The place of the MMI controls may be the most visible and notable difference, and something that has come as a nasty surprise to many A4/A5 buyers that have previously only seen pictures of A4/A5 with MMI controls below the gear lever (where they are in cars with navigation/actual MMI). Some dislike it, some prefer it, but this is a very important thing to understand: if you do not order a factory navigation system for your A4/A5, the MMI controls will be on the front of the radio/CD unit instead of below the gear lever in the center console.

Like the reader probably has guessed by now, these standard radios have more in common with the all-in-one navigation devices of A3/TT/A4 B7 than with the actual MMI in A6/A8/Q7. They may look like MMI, but they are just souped-up radios. There is no MOST data transport in the car, thus lesser decentralization of components (and expansion possibilities) and the colour screens are 6.5" instead of 7" like on the actual MMI. The user-interface is also slower compared to the actual MMI. Unlike on the A3/TT/A4 B7 navigation units, Audi doesn't even claim this system is MMI, upon starting it actually says Audi Information System on the screen (although controls and graphics are very, very similar to the actual MMI).

The actual MMI, same as in A6/Q7, is available for A4/A5 in the form of CD and DVD navigation options.
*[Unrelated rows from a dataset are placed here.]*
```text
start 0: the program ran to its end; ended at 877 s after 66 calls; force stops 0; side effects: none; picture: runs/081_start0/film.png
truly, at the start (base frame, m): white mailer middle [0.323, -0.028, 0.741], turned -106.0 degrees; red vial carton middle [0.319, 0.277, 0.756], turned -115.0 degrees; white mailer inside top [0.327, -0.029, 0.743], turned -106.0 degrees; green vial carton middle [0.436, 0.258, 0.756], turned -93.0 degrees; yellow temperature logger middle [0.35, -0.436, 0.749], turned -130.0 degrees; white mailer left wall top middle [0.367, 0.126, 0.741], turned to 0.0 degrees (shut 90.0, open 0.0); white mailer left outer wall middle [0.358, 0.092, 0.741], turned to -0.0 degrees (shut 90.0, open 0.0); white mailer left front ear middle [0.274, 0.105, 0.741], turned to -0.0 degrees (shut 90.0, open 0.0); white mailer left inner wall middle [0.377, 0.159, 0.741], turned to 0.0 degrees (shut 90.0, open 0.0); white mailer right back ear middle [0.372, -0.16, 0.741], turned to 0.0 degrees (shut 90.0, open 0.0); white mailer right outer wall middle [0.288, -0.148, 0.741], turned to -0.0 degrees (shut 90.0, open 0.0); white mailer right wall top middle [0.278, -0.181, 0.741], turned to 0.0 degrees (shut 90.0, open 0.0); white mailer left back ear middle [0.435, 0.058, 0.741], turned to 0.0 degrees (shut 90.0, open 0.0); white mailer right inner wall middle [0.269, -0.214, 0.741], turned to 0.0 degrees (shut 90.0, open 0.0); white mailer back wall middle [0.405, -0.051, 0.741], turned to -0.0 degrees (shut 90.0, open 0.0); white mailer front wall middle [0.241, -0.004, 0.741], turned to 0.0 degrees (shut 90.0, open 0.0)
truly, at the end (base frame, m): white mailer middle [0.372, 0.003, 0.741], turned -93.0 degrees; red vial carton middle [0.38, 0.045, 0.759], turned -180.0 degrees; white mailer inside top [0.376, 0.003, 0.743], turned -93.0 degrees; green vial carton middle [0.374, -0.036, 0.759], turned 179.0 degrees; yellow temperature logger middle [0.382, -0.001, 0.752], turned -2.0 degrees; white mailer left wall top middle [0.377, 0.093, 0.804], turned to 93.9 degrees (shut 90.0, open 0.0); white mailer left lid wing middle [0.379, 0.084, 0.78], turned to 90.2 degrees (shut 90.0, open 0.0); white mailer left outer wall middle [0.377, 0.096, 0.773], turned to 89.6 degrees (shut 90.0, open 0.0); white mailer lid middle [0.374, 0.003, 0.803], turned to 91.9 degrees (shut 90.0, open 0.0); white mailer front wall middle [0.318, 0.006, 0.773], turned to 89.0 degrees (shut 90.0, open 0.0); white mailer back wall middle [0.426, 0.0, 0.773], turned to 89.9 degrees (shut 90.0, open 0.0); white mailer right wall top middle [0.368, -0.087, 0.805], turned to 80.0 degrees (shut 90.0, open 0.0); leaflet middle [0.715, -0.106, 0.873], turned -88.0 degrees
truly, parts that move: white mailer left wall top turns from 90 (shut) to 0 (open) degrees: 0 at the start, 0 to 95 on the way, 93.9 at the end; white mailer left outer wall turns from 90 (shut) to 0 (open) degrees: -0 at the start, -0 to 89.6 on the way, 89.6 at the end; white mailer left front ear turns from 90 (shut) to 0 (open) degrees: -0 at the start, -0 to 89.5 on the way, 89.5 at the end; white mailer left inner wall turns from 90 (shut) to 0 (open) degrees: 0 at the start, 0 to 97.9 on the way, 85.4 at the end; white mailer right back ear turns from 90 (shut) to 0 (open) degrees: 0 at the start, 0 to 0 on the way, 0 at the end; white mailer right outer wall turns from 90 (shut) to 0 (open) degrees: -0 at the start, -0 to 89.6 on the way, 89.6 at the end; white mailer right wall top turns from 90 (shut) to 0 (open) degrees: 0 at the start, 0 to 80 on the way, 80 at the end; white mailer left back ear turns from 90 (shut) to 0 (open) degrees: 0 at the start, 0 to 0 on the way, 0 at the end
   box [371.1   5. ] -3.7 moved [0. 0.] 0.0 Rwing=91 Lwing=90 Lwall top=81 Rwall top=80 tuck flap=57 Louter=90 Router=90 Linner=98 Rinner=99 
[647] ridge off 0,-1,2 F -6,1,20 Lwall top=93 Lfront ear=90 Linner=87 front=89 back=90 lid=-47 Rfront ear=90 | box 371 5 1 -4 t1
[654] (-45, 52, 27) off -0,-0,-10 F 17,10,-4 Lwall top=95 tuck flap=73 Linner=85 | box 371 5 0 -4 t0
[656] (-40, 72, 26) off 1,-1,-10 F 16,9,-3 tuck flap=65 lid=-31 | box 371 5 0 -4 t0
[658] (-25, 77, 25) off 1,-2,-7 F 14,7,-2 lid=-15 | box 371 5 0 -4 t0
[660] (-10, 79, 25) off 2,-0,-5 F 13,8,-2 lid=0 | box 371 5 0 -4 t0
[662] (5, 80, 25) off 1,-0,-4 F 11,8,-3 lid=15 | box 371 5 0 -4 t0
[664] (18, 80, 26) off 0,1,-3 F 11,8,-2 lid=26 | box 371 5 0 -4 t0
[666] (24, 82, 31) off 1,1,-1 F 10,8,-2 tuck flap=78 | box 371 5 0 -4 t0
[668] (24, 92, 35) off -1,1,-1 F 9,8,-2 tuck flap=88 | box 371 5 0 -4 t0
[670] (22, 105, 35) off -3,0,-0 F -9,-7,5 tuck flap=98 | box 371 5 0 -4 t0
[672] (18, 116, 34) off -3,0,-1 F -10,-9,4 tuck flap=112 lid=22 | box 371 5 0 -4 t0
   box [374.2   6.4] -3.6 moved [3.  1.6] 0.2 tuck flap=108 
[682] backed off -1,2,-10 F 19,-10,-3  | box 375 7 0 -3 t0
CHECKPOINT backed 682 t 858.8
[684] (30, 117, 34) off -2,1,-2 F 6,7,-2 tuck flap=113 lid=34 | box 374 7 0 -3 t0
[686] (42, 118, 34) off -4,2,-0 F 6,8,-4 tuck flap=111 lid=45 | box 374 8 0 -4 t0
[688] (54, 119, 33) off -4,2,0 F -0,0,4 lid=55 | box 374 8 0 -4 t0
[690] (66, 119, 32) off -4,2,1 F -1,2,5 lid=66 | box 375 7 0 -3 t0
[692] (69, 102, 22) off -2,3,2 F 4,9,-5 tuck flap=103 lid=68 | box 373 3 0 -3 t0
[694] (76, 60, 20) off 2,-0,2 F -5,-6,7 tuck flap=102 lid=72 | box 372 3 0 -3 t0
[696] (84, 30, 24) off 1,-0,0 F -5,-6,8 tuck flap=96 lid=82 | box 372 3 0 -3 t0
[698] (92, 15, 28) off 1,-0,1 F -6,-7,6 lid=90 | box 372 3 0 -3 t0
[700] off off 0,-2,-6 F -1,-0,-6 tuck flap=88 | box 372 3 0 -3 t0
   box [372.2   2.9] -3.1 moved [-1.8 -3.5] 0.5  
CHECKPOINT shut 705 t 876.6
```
Selecting CD navigation from factory includes the equivalent of MMI basic with monochrome (red on black) screen, DVD navigation the equivalent of MMI High with 7" colour screen. (CD navigation not available in all markets.) Both versions include the MOST data transport, decentralization of components, separate CD changer, MMI control buttons beneath the gear lever in the center console - this is pretty much the same system that comes standard on the A6/Q7. It looks a lot like the standard A4/A5 radios do, but technically is a completely different beast.

So, other than the already mentioned location of the MMI controls, usability performance and a half an inch difference in colour-screen size (and addition of navigation obviously), what differences are there for the car buyer between selecting a one of the radios or the navigation?

For many, not a lot.

Both systems feature extensive car settings (although they differ a bit in a few details), both have pretty graphics and the same great MMI control logic. Both allow Audi Parking System Plus to display parking sensor data on the screen. The general audience won't care if there is a MOST fiber-optic loop or an old-style CAN bus doing the talking for them, they all pretty much work the same.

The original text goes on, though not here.